On 21 June 2016, the EU Member States reached a consensus on an amended text of the Anti-Tax Avoidance Directive (“ATAD”). The aim of the directive building on BEPS recommendations is to shut off major areas of aggressive tax planning. ATAD applies to all taxpayers that are subject to corporate tax in the EU. The implementation of the ATAD will lead to changes in corporate income tax rules, although the directive only sets the minimum standards for Member States.
The initial proposal set out six anti-avoidance measures but only five of them were accepted to the final draft Directive. The new anti-tax avoidance provisions are:
- Limitations on deductibility of interests. This rule limits the deduction of net interest costs to the higher of (i) 30% of the taxpayer’s EBITDA and (ii) EUR 3 million. The rule does not distinguish between third party and related party interest expense. In the current Finnish interest deduction limitation system, the respective thresholds are 25% and EUR 0.5 million; however the restrictions only apply to related party interest expenses.
- Exit taxation. The aim of exit taxation is to prevent companies from re-locating assets purely to avoid taxation. The scope of these provisions includes transfers of assets between head offices and permanent establishments, and transfers of tax residence.
- General anti-abuse rule (GAAR). GAAR allows for tax authorities to ignore a non-genuine arrangement that has been conducted for the main purpose or one of the main purposes of obtaining tax advantage that defeats the object or purpose of applicable tax law. The wording of the GAAR corresponds to the wording of the general anti-abuse rule of the 2015 amendment to the EU Parent Subsidiary Directive.
- Controlled foreign company (CFC) rules. CFC rules are laid down to prevent profit shifting from parent companies in high tax countries to controlled subsidiaries in no or low tax countries.
- Framework to tackle hybrid mismatches. Hybrid mismatches are situations in which an entity is qualified differently in two Member States. The rules also apply to hybrid mismatches caused by a different legal characterization of a financial instrument. In addition, the EU Council requests the European Commission to put forward a proposal for hybrid mismatches with non-EU countries by October 2016.

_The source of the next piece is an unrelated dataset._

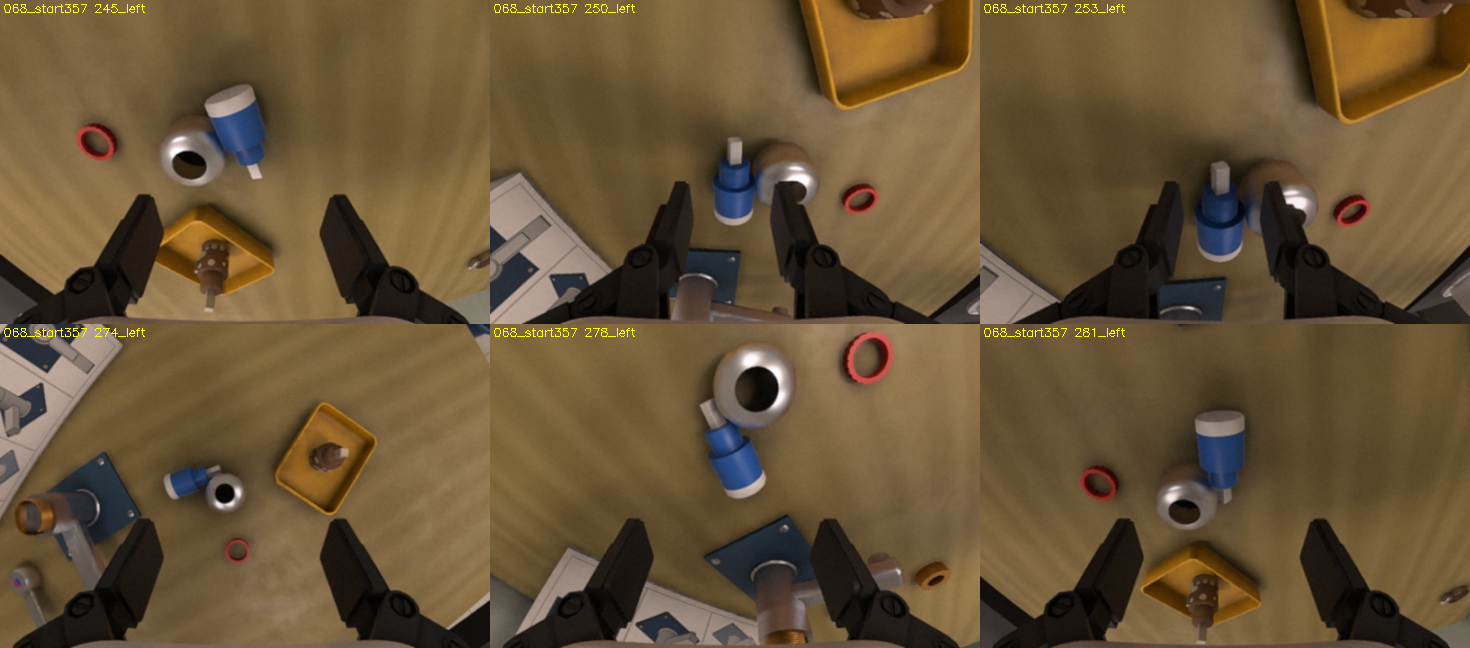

Deductibility of interests topical in Finland
Of these five measures, interest deductions are the most topical question in Finnish taxation since the Finnish Supreme Administrative Court issued two important new precedents in May 2016. In both rulings the deductibility of interest expense resulting from an intra-group sale of shares was denied from a Finnish branch. The impact of these rulings on acquisitions where debt is pushed down to Finnish limited liability company (acquisition vehicle) remains to be seen. The Finnish Tax Administration is currently reviewing several debt push down arrangements.
Currently debt push-down arrangements, including branches, are not advisable without applying for a preliminary ruling in advance – even if at all. The use of limited liability acquisition vehicles and debt push down should be carefully planned in future acquisitions. As for prior arrangements, companies should examine their existing structures and re-evaluate tax risks case by case.
The Member States, including Finland, have to implement the draft as of 1 January 2019. However, implementation of some of the measures may be further postponed and implementation of the interest deduction limitation rule can be postponed until OECD members agree on a minimum standard on the issue, but no later than 1 January 2024, provided the Member States already have equally effective national rules in place.
The rules of the ATAD merely set the minimum required standards. Member States may apply additional or more stringent provisions.